Can DFC oompile ONNX model trained with QAT from pytorch

Now I succeed to compile our own yolov5m model trained in pytorch to hef, but the detection accuracy is lower than the tensorRT engine. To improve the accuracy, can we compile the model with onnx model trained with QAT from pyTorch? Is there any instruction and sample?

Thanks a lot.

Hi @dliu,

The QAT would need to be performed as part of Hailo’s conversion process. You can read more about Hailo’s QAT here.

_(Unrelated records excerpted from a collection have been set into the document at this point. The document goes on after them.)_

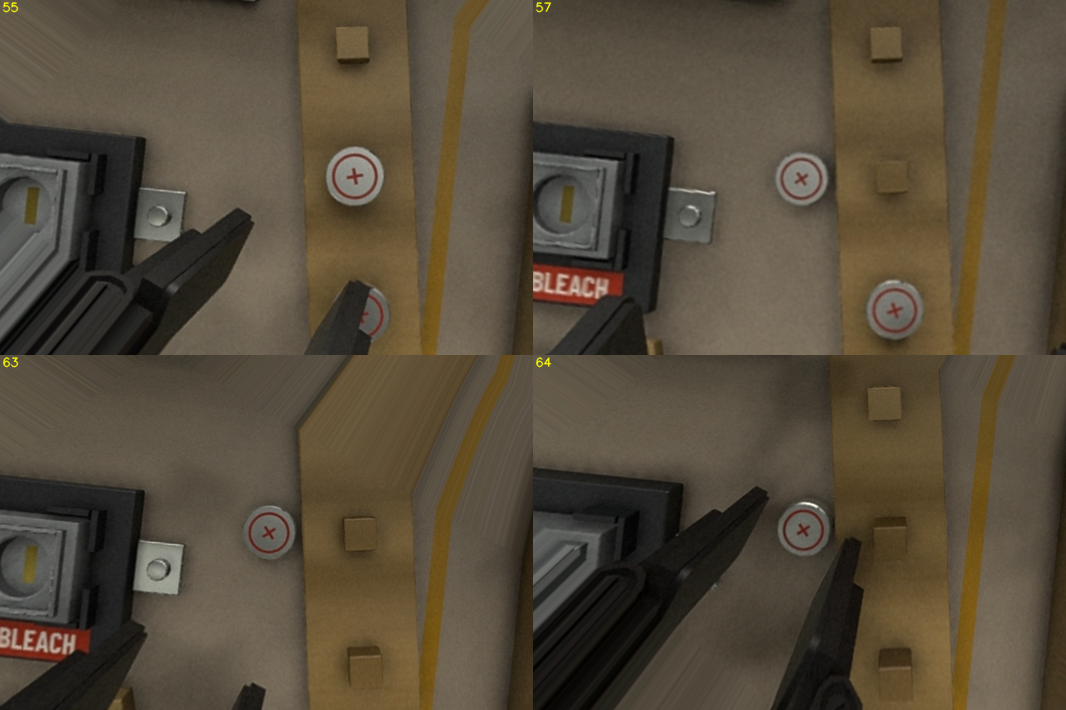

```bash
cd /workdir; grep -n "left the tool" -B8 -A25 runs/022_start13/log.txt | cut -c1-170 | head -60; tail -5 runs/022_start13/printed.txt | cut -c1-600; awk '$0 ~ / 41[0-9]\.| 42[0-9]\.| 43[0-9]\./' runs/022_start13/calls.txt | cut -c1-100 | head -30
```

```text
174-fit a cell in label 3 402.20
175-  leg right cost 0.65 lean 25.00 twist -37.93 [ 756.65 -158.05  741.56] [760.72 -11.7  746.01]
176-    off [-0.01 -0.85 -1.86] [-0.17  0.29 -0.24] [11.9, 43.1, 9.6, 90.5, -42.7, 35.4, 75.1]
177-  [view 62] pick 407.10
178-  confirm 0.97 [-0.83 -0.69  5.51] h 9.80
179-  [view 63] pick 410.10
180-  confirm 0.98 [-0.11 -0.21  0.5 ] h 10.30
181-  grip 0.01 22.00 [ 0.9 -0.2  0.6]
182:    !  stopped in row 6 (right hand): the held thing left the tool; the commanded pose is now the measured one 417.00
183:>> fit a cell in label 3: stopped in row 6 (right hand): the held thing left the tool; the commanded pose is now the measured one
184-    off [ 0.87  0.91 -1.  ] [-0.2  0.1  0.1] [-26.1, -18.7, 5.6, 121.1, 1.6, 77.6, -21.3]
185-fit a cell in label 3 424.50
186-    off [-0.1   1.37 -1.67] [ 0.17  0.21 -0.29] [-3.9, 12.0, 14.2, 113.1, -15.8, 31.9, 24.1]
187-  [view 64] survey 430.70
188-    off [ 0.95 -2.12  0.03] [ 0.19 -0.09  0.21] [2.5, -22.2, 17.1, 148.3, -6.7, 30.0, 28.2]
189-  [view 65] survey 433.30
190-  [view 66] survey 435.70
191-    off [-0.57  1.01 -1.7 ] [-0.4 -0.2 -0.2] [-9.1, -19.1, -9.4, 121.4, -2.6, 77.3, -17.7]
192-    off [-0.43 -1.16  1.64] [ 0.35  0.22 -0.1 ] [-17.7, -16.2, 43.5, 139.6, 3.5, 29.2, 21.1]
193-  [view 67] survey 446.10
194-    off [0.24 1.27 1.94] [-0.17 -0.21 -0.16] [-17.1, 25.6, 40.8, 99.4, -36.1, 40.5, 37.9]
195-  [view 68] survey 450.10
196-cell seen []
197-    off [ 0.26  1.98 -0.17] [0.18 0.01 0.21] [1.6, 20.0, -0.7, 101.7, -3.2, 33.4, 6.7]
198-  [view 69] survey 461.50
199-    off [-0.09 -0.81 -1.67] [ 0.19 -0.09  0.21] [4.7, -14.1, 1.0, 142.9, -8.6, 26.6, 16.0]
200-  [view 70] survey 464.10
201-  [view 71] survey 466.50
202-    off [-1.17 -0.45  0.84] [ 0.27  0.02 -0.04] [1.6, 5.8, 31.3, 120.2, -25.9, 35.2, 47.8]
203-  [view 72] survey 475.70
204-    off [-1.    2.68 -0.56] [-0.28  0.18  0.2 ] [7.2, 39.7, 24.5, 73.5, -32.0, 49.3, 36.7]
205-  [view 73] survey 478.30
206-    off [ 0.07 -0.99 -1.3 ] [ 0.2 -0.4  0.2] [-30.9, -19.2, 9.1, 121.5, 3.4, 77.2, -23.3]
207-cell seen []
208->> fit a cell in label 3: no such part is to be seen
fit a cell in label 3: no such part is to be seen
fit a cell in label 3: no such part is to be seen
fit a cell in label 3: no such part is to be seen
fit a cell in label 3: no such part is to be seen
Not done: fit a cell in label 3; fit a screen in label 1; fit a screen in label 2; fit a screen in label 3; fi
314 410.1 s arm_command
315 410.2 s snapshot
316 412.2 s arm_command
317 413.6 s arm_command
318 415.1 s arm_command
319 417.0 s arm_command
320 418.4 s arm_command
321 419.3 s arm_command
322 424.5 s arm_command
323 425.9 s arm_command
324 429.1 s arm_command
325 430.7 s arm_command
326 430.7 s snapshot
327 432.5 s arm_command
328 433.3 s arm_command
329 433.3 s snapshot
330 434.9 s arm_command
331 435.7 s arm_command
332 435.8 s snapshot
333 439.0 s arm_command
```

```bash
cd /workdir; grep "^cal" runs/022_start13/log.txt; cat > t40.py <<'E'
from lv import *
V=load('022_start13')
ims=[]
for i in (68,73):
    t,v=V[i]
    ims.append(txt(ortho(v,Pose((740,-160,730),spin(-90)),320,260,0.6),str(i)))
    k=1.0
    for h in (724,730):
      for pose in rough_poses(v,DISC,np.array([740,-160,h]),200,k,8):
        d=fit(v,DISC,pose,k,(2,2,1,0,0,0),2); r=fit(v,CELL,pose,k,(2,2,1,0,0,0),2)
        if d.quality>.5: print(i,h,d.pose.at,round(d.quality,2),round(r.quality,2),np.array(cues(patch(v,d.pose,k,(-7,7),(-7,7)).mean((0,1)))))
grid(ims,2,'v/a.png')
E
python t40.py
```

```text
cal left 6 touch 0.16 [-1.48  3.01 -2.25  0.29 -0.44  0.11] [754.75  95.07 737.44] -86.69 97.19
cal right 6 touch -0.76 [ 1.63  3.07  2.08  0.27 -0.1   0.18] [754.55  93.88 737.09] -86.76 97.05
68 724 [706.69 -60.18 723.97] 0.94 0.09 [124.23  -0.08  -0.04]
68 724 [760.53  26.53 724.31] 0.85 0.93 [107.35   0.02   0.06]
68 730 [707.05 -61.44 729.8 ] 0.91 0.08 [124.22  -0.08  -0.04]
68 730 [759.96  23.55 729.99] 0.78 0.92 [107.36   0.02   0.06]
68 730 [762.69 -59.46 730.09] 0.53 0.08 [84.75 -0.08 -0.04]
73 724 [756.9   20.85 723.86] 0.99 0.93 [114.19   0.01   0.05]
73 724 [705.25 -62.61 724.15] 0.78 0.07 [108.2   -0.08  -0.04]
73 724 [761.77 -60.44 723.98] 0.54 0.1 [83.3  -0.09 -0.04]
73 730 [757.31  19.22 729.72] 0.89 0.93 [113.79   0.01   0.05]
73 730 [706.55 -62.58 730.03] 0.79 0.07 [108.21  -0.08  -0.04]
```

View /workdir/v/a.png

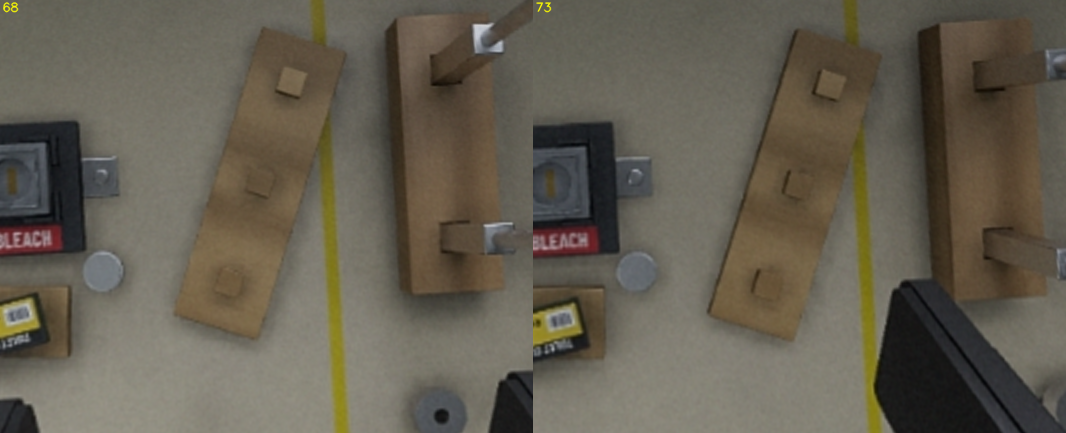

It is important to note that this is a fairly preview feature and is still limited in usage.

Thank you Marinavb, I read the document, and found one line “Currently, Hailo QAT only supports Keras”. So, I cannot use QAT with pyTorch.

Do you know any plan for Hailo to support QAT with pyTorch?

Thanks,
Dan

That will only have a negative impact if your model has operations unsupported on the device that are hard to implement in Keras. Is that the case?

Yes, but it won’t be added in the near releases.

I’m sorry that I don’t have any experience on TensorFlow and Keras. I started to study on it. Maybe I can try to train our yolov5m model with keras and use hailo QAT.

If the model is yolov5m then indeed it is problematic to do it with Keras.

Are you facing accuracy degradation after quantization? Have you tried some other post quantization algorithms that may help?

Sorry for my late response. Yes, we get accuracy degradation after quantization. We have succeed to compile our yolov5m model ( we modified with some new categories) from onnx to hef. But when we compare the accuracy from tensorRT, we found it drops obviously. I’m trying to find a way to improve the accuracy at least to tensorRT (without QAT) level. So, if you think it is problematic to do even with Keras for yolov5m, do you have other advice I can try?

A few things that could help:

  1. Use the same model script used in the model zoo
  2. Ensure the calibset is a good representation of the inference dataset
  3. Go through the accuracy debugging flow in our guide.